Cette option nous conduit à deux types de travaux : (i) des travaux sur la possibilité de caractériser la notion de « faisabilité » avec le même degré de stabilité et de robustesse que celui qui caractérise la définition de la calculabilité « en principe » ; (ii) des travaux sur l’analyse conceptuelle de la complexité « émergente », et en particulier du fait que certaines fonctions calculables par algorithme ne peuvent pas voir déterminer leur valeur pour n sans qu’aient été préalablement déterminées leurs valeurs pour 1,…, n-1.
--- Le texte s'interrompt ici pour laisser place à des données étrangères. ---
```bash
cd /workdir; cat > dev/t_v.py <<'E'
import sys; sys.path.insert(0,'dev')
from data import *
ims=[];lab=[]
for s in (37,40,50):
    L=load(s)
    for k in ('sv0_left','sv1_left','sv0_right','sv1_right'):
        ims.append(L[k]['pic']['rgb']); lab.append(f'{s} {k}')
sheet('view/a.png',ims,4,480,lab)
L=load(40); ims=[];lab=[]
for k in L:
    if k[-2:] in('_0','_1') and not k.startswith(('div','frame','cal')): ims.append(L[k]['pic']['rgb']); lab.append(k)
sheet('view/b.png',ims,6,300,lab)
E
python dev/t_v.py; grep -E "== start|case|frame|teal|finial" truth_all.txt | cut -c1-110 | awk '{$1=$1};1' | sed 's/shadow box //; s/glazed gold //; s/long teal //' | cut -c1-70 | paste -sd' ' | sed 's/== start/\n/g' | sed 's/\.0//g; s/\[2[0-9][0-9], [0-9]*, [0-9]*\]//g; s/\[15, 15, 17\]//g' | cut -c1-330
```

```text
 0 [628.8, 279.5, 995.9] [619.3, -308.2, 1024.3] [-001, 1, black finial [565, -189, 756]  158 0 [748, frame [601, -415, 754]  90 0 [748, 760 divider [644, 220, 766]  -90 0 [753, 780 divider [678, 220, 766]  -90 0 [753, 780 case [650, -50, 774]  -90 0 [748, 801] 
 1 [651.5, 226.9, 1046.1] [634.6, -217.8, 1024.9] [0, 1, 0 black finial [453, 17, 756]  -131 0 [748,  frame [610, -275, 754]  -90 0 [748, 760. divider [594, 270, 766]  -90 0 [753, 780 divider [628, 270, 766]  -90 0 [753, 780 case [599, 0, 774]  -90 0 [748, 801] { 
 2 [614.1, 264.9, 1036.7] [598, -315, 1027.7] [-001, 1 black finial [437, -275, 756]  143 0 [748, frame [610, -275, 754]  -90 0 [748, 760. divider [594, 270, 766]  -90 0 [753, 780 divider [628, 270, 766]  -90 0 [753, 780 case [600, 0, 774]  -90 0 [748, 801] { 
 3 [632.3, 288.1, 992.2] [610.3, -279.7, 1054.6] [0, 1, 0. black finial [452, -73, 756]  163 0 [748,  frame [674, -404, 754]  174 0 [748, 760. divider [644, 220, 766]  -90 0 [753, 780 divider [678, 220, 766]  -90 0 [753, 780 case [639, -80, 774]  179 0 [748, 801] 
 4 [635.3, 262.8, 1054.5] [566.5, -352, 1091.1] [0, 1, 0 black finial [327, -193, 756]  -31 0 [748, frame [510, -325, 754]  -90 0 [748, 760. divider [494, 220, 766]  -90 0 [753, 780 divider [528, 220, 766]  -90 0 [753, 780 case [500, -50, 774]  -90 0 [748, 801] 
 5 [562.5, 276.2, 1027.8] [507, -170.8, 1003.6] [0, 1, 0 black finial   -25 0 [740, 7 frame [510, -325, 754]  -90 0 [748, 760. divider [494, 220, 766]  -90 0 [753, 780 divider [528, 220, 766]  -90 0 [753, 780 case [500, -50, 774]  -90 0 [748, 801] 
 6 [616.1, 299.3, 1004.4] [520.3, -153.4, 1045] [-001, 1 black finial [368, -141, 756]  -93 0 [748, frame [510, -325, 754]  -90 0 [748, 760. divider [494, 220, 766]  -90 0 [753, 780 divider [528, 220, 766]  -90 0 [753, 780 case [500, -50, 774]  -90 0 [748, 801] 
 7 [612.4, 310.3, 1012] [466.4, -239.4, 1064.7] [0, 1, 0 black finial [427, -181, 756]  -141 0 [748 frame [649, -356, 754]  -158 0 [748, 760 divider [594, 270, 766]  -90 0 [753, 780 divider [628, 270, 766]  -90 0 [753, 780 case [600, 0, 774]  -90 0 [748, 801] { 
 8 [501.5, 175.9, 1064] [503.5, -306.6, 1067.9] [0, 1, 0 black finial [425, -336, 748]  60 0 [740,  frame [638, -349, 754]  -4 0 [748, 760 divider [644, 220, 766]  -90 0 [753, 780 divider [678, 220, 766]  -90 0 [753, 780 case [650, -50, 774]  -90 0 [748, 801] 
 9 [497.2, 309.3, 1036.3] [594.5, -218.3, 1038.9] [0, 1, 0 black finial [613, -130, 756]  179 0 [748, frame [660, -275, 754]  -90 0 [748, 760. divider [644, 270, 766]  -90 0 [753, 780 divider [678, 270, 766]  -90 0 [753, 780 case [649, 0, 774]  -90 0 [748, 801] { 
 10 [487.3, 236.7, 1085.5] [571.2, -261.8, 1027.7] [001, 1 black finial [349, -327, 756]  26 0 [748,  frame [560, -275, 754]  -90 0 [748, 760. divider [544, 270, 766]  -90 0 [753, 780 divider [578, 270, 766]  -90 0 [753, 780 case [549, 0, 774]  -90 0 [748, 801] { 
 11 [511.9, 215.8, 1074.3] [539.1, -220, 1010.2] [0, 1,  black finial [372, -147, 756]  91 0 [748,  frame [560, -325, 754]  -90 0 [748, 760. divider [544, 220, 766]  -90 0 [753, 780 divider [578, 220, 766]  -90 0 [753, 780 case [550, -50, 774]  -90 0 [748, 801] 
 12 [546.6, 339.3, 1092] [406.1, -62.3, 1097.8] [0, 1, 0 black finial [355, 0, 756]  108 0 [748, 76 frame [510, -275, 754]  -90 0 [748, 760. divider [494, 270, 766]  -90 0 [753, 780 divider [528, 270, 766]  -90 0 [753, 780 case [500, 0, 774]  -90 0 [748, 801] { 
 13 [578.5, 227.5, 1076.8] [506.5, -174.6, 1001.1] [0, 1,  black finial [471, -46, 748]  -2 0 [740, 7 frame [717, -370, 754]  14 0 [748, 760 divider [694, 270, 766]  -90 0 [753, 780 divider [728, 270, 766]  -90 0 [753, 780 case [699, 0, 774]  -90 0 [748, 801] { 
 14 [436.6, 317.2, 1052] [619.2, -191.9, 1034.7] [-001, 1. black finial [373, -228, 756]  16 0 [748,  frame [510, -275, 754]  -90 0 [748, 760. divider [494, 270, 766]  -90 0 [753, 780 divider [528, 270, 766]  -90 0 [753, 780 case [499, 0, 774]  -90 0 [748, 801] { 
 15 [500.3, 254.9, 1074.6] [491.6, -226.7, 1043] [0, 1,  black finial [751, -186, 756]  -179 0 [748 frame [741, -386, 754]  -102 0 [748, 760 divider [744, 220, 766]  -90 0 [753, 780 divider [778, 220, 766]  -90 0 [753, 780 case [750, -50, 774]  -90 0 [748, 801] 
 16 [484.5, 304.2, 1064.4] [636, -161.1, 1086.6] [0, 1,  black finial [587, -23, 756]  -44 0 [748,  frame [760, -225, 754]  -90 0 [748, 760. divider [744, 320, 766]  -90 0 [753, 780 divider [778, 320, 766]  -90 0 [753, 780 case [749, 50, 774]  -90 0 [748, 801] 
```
Phénoménologie des mathématiques. Les recherches portent sur Gödel, d’une part, sur Brouwer de l’autre.


Nous nous intéressons aux  aspects systématiques et historiques de la philosophie de Gödel. Il s’agira en particulier de : (i) continuer et renforcer notre implication dans le projet de Gabriella Crocco (Université d’Aix-Marseille) de transcription et d’analyse des Cahiers philosophiques de Gödel ; (ii) de continuer et d’élargir nos recherches sur Gödel et la monadologie.


Pour ce qui est de Brouwer, nous insistons sur les aspects systématiques et historiques de sa philosophie et, plus généralement, sur ceux de l’intuitionnisme.


 Le dilemme de Benacerraf.  Nous abordons le dilemme de Benacerraf (incompatibilité de la vérité mathématique et de la fiabilité de la connaissance mathématique), comme dilemme kantien (incompatibilité de l’intuition comme mode approprié d’accès aux objets mathématiques et du caractère a priori de la connaissance mathématique). Pour Kant, l’intuition n’anticipe l’actualité de l’objet de manière à fournir une connaissance a priori que si l’intuition ne contient rien de plus que la forme de la sensibilité. Nous critiquons la solution de Parsons en termes de connaissance propositionnelle justifiée par des intuitions que (par opposition à des intuitions de) sur un modèle néo-kantien.